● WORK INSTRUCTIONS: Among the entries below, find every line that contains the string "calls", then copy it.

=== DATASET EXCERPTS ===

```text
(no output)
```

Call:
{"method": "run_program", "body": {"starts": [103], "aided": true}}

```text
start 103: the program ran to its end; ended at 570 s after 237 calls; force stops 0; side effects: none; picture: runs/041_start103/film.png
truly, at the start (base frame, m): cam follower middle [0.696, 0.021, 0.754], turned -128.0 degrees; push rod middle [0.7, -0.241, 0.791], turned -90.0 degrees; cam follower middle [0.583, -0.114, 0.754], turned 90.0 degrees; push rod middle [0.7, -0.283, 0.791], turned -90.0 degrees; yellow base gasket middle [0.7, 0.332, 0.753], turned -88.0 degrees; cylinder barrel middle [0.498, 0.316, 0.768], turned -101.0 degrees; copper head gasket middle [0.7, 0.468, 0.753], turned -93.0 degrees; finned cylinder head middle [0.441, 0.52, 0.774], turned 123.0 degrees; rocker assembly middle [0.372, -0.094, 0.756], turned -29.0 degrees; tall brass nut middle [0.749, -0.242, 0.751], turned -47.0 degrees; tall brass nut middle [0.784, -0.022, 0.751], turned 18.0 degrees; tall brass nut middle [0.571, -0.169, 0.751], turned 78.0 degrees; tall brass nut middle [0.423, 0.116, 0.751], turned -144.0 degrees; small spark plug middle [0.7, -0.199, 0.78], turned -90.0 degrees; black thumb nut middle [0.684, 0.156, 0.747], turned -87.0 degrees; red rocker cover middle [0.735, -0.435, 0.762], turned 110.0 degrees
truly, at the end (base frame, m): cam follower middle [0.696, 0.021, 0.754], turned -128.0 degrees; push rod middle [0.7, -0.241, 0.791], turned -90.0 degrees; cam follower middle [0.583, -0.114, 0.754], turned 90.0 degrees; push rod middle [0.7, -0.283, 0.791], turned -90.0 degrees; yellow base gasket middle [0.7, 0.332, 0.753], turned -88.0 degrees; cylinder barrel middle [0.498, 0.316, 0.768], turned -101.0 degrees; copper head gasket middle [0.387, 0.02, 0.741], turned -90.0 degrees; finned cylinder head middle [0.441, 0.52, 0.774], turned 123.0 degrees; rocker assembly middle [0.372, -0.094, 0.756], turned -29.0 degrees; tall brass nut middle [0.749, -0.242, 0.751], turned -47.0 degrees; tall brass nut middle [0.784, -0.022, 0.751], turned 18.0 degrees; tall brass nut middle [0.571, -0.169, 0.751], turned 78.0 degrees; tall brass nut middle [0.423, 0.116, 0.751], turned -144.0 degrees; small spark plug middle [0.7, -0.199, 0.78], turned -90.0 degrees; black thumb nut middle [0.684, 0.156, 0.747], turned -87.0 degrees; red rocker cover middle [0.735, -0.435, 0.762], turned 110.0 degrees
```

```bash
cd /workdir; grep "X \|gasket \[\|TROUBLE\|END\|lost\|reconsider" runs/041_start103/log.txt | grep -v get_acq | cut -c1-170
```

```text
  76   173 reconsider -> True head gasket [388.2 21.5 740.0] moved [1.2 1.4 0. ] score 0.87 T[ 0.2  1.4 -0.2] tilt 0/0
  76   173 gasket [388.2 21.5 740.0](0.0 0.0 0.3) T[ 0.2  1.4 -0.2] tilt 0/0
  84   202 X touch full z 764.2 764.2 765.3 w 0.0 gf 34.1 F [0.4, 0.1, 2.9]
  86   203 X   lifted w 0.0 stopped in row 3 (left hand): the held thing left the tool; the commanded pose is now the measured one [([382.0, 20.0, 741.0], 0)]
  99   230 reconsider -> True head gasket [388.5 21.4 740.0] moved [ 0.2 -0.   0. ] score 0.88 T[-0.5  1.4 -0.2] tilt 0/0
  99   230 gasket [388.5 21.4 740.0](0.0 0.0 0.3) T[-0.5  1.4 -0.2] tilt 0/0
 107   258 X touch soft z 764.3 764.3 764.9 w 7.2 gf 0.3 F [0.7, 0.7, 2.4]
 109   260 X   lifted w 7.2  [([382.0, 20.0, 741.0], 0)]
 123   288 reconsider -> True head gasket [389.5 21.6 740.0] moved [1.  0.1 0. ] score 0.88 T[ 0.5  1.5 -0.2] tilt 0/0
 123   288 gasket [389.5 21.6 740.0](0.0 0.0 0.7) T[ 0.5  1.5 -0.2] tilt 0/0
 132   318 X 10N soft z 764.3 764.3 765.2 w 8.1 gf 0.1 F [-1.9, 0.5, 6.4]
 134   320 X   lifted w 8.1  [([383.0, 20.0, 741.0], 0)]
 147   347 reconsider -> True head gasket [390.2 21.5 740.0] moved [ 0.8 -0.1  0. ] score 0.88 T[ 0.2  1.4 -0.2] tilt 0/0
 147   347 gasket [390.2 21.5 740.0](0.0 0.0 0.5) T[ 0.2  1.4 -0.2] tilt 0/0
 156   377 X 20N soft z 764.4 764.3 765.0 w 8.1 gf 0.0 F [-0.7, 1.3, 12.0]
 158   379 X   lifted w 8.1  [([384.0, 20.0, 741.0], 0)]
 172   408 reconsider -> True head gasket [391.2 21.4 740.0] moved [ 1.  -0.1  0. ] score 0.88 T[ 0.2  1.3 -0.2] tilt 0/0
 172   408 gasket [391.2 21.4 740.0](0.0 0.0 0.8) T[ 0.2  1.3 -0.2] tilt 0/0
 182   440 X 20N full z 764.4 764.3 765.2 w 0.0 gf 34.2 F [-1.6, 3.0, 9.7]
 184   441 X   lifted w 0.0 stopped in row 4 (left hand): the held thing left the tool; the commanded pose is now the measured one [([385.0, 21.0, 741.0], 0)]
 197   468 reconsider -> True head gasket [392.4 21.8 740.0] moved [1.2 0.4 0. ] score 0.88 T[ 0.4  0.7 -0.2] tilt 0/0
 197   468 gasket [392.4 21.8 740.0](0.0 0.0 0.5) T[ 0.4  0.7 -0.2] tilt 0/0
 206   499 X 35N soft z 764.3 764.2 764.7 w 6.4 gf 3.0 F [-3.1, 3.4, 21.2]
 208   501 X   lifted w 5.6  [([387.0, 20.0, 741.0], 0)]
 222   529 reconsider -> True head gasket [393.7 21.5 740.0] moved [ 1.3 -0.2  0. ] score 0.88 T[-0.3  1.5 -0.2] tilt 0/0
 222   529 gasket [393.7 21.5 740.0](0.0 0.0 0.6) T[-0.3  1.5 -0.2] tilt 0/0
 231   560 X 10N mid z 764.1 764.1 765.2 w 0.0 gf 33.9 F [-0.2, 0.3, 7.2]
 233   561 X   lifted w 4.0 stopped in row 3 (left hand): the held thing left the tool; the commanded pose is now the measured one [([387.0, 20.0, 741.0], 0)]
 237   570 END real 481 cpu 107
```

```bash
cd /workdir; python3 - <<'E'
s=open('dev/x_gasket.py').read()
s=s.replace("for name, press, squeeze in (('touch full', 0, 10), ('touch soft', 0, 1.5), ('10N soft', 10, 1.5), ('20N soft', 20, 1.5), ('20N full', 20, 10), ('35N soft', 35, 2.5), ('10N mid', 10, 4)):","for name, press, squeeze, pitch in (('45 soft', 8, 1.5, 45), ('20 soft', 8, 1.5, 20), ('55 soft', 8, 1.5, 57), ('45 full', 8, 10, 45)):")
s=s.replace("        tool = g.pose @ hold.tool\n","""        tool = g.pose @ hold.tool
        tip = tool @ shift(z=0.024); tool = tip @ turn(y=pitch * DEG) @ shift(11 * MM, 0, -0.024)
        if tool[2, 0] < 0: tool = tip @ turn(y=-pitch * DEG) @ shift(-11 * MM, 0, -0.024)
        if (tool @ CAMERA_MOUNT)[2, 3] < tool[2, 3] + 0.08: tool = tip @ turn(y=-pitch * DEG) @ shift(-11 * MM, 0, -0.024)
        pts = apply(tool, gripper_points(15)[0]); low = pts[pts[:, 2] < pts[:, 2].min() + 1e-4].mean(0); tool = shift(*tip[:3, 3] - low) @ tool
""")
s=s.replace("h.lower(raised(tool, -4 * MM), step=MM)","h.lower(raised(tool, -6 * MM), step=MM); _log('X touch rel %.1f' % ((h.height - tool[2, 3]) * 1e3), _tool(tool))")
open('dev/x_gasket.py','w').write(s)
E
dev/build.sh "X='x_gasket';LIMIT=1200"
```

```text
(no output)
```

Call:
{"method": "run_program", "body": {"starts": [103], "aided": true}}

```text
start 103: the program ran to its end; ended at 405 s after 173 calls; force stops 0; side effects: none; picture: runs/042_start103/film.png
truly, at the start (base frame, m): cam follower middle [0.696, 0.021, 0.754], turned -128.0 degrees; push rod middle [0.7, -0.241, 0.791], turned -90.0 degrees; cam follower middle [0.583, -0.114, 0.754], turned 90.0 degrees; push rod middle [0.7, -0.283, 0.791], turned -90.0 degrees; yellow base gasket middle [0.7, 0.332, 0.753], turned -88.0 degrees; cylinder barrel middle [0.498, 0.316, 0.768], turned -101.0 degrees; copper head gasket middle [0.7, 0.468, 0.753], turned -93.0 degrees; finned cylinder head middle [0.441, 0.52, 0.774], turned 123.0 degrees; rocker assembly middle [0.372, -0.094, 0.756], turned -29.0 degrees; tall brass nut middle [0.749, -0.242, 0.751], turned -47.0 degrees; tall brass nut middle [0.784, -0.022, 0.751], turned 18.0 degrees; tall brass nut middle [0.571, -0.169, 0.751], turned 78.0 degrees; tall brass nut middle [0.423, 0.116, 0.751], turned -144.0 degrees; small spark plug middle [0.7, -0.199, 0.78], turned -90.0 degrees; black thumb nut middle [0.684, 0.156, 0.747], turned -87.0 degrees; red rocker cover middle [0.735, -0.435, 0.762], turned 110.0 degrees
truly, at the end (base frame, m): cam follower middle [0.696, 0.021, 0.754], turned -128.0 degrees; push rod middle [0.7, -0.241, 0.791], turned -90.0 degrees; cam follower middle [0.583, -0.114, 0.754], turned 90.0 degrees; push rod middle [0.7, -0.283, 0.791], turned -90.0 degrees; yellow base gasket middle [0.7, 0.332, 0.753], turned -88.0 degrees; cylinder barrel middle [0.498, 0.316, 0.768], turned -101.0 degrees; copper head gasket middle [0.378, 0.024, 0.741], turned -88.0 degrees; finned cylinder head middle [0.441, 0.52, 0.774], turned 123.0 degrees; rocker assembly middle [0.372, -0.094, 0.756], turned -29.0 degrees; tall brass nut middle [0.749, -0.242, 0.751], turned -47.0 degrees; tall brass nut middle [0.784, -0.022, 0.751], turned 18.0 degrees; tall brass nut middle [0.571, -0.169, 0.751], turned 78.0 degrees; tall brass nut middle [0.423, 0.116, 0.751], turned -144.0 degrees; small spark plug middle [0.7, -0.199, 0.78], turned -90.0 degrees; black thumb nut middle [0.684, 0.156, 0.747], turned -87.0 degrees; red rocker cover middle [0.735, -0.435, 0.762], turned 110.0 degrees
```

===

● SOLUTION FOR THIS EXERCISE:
start 103: the program ran to its end; ended at 570 s after 237 calls; force stops 0; side effects: none; picture: runs/041_start103/film.png
start 103: the program ran to its end; ended at 405 s after 173 calls; force stops 0; side effects: none; picture: runs/042_start103/film.png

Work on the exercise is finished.